Приятель ответил не сразу.
- Ко многому готовился... Как в школе воспитывали? Будете, дети, художниками, артистами, геологами, астрономами. О физическом труде никто из нас и не помышлял. Я в детстве рисовал неплохо, на гармошке играл. И вбил себе в голову: стану художником или музыкантом. А способностей не было. Хорошо хоть вовремя это понял, хватило ума на завод пойти. Там я себя и нашел.
Апушкин не оборвал Кристича, не отвернулся в сторону, как делал всегда, когда разговор заходил об общественном институте.
- У нас тоже такие, как ты, находились - в общественный институт не верили, - говорил Кристич. - И среди инженеров, и среди рабочих. Специалисты считали, что нельзя рабочим самостоятельные исследования доверять, а некоторые рабочие сами были невысокого мнения о себе: где уж нам уж! Толчок к тому, чтобы рабочих к исследованиям привлекать, один человек дал, Калабин. С него все и началось. Осваивали мы свою отечественную сажу - до тех пор на импортной работали.
- Сажа импортная? - удивился Апушкин. - Эту дрянь из-за границы ввозили?
Кристич улыбнулся чуть покровительственно.

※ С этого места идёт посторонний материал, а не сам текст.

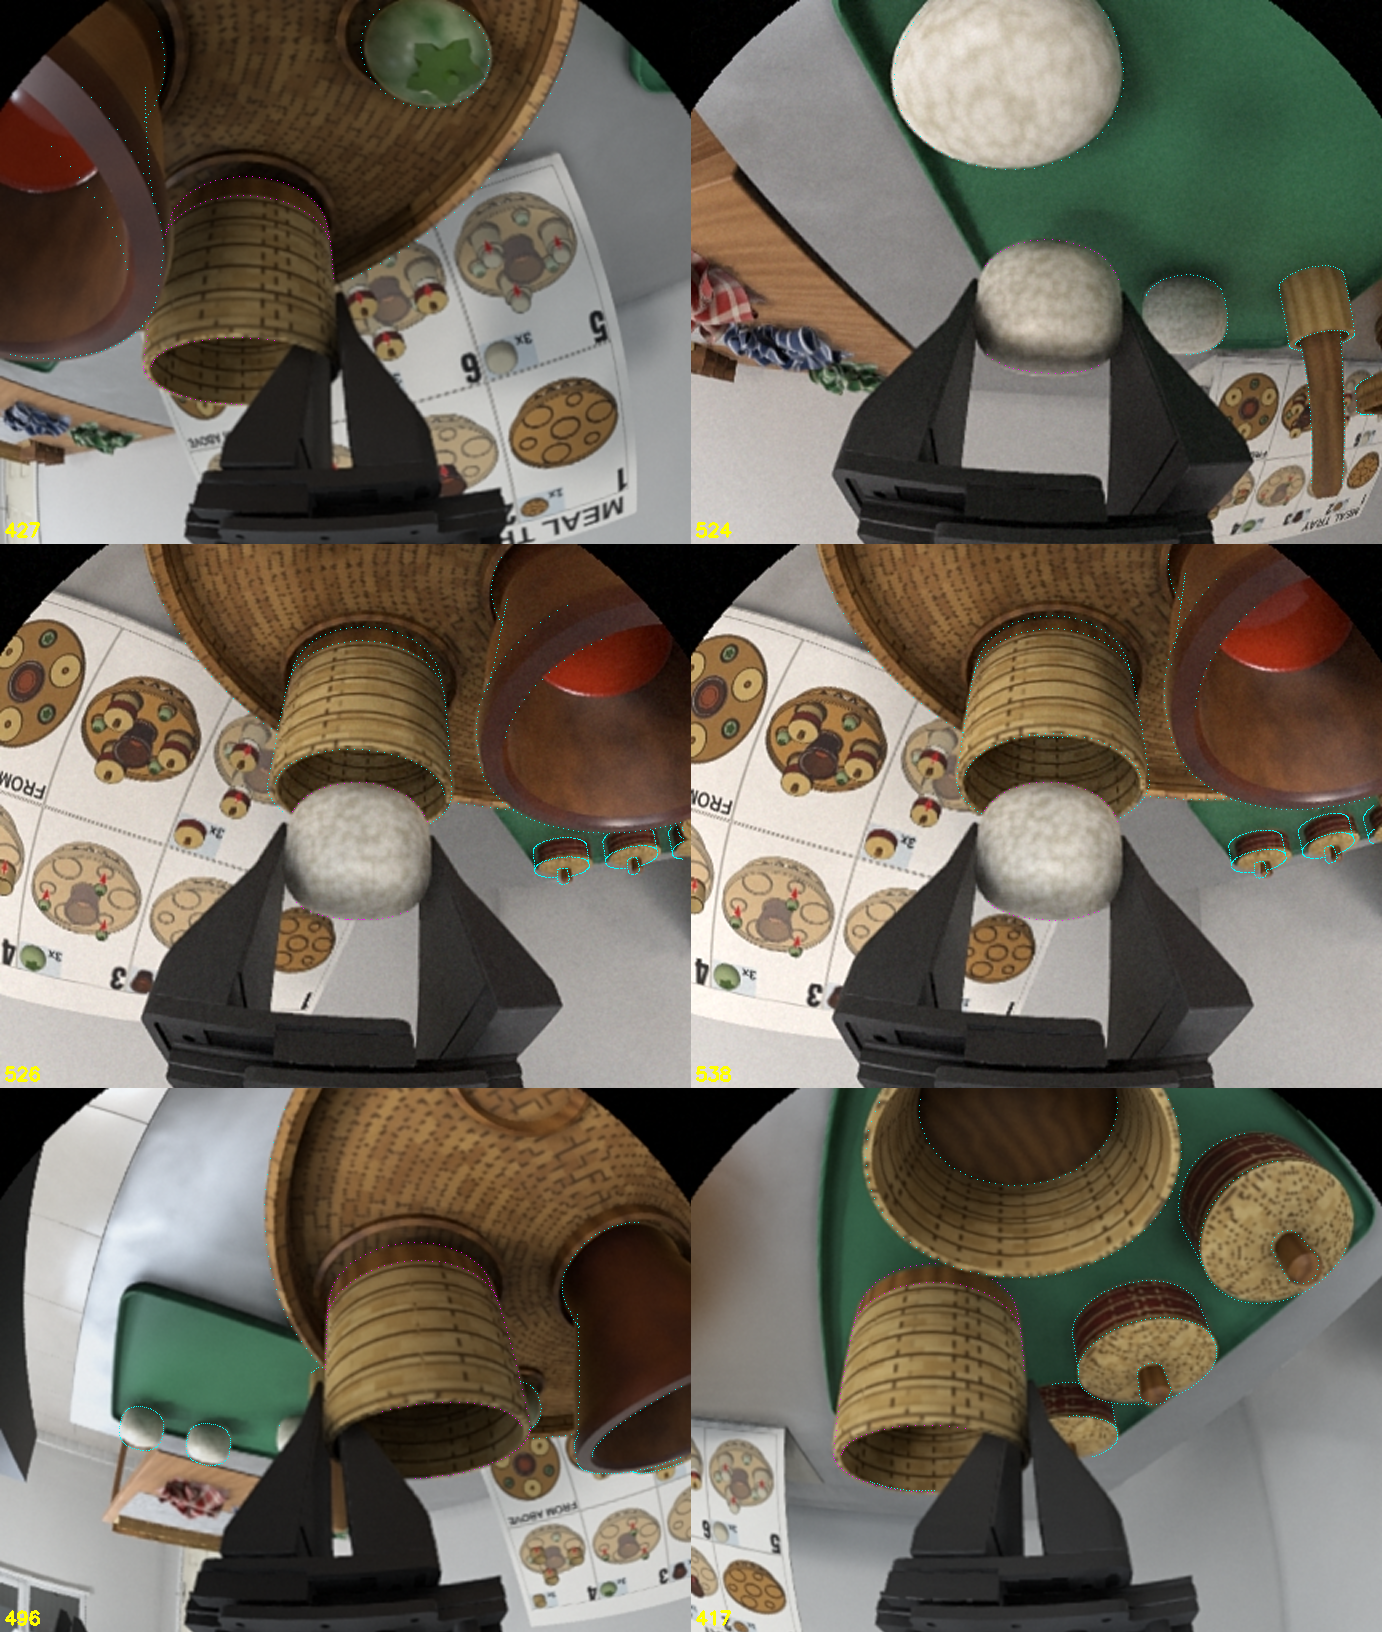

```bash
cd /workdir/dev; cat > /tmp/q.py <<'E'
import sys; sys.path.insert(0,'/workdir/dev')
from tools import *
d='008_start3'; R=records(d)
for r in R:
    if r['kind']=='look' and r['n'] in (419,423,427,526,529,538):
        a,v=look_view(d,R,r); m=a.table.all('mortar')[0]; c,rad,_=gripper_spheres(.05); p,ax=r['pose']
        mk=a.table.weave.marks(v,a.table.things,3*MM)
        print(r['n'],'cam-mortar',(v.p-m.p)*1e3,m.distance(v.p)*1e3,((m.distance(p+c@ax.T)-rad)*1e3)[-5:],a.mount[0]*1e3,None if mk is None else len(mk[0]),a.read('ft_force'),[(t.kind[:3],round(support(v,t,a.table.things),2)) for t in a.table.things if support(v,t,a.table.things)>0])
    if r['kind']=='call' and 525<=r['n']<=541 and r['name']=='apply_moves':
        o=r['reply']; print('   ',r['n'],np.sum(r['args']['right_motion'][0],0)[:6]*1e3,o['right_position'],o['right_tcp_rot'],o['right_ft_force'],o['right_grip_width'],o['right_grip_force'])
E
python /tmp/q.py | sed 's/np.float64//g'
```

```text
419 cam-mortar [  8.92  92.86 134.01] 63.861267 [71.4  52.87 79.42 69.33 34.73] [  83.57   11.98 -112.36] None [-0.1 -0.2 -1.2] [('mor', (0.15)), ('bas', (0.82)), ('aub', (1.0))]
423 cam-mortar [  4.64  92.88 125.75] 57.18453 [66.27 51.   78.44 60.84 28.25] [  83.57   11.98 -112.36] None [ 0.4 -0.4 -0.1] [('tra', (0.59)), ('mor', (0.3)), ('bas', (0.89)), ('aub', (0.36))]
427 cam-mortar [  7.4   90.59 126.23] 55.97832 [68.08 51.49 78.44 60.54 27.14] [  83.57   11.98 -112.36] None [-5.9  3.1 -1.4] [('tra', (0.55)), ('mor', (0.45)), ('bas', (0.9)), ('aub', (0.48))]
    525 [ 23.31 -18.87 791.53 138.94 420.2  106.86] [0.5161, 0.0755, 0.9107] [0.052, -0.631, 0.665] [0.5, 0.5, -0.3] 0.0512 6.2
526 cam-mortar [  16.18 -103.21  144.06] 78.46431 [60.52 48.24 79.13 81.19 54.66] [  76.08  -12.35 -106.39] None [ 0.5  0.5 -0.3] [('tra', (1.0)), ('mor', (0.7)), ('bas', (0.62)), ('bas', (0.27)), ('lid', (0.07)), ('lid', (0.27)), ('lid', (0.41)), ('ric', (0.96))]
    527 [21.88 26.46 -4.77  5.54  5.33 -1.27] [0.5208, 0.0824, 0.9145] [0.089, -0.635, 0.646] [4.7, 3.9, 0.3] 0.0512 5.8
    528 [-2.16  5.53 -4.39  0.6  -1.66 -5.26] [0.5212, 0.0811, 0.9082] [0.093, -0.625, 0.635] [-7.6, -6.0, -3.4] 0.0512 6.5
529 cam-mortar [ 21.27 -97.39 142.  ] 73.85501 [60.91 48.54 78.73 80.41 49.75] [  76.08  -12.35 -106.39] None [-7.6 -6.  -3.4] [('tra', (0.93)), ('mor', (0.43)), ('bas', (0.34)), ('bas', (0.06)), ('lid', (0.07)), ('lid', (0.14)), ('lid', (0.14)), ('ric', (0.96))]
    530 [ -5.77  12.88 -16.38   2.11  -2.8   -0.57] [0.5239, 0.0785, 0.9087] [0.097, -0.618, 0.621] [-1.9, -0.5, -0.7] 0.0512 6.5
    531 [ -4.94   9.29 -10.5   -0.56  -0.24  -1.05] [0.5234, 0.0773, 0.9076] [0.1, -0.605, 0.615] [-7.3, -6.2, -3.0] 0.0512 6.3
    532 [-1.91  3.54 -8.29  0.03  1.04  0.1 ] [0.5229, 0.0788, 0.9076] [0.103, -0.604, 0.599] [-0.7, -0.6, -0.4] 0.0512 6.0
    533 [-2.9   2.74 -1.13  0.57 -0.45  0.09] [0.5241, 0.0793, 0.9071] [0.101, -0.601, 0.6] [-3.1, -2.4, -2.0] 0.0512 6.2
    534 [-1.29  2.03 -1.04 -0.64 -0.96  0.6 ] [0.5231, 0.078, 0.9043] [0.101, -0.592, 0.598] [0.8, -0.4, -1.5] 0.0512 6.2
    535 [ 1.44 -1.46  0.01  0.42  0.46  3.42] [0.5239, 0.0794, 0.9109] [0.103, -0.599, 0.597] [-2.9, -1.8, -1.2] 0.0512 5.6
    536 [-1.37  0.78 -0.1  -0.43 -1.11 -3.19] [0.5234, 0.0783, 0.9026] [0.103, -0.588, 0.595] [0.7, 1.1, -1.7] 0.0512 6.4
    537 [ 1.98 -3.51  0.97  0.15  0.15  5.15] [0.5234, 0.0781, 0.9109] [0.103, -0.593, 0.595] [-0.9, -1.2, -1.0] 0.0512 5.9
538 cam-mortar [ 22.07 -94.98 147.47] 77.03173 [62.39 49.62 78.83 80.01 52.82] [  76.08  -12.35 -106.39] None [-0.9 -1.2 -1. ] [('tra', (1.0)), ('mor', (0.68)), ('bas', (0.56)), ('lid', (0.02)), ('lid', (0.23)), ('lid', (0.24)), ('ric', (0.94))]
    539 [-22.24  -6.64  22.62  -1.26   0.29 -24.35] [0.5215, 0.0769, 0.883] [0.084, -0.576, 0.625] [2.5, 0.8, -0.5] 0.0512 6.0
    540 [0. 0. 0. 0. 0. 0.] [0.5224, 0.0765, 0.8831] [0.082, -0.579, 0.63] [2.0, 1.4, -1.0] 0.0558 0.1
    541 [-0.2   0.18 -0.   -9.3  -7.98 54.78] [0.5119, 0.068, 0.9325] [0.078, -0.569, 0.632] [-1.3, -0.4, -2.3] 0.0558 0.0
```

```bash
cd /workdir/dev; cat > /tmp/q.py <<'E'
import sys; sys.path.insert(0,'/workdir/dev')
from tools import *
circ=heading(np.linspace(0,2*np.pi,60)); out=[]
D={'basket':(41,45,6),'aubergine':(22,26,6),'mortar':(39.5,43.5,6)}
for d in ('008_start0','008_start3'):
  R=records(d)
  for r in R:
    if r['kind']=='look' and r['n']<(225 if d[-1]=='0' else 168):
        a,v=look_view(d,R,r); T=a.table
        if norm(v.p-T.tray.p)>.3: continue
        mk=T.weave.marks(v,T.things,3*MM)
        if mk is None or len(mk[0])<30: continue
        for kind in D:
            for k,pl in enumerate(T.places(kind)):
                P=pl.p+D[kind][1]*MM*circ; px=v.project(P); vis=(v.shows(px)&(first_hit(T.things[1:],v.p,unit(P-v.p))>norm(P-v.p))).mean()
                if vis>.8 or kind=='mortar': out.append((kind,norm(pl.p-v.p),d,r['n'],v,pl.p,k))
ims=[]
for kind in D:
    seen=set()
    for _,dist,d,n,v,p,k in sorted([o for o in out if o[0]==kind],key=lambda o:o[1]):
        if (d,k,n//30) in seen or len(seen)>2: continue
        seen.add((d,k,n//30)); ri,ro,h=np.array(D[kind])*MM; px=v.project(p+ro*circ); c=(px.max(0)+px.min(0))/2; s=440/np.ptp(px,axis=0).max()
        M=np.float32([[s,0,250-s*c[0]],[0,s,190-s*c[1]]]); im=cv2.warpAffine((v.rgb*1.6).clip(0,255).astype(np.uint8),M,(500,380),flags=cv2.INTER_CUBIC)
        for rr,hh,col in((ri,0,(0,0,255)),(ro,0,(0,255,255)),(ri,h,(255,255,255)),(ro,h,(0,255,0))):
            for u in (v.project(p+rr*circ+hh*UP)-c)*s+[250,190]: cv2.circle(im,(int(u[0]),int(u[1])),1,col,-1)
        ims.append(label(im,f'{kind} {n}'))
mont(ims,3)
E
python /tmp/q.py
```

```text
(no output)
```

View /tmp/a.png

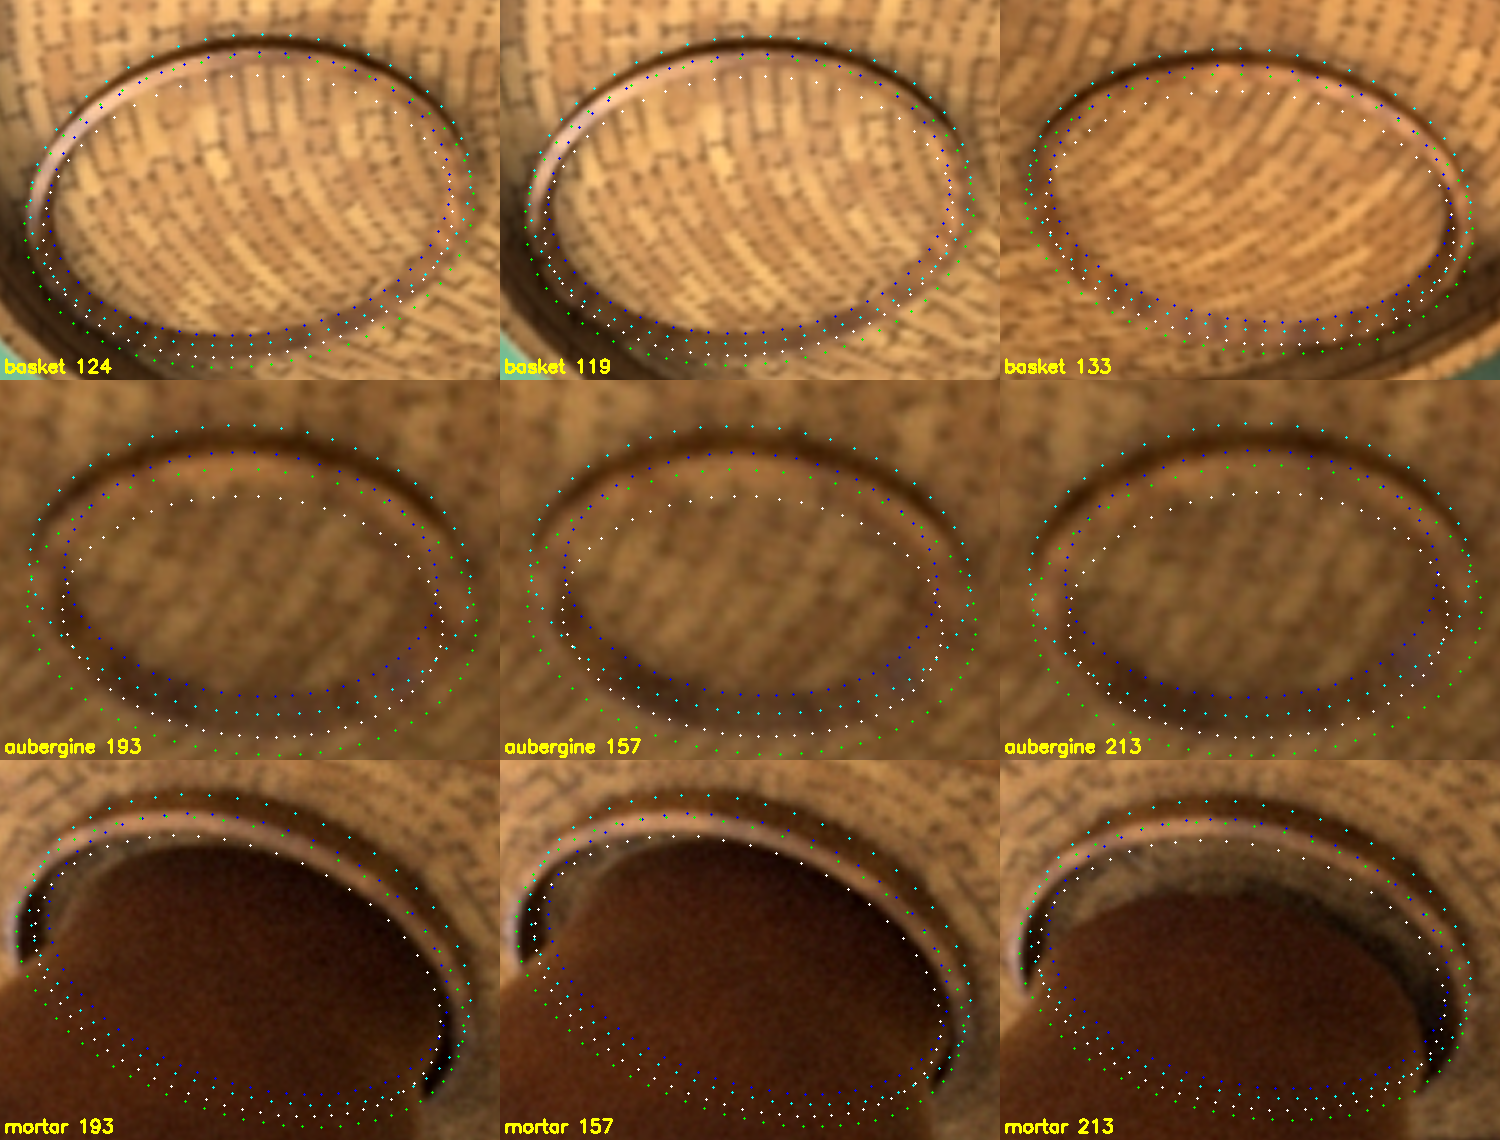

- Сажа - это не дрянь. От ее качества зависят свойства резины. Многие. А главное - износостойкость. Так вот, не пошла у нас новая сажа. Горит резина, пузырится, скорчивается. Так называемый "скорчинг" получается. Стоят станки, план заваливается. Катастрофа. Инженеры-исследователи то один режим предложат, то другой. Рабочие выполняют их указания, а что к чему - не понимают. Эта работа вслепую надоела Калабину, и он вскипел: "Вы хоть бы мне объяснили, чего хотите добиться. Я за этой машиной два десятка лет стою, резину чувствую и на ощупь, и по запаху, и по виду. Вы думаете, я всегда точно по вашей инструкции делаю? Сам корректирую процесс. Если буду знать, чего вы хотите, я помочь вам смогу". Один инженер от него отмахнулся, а другой прислушался. Проговорили они до позднего вечера. После этого Калабин внес много интересных предложений. Если бы не он, долго бы еще осваивали отечественную сажу.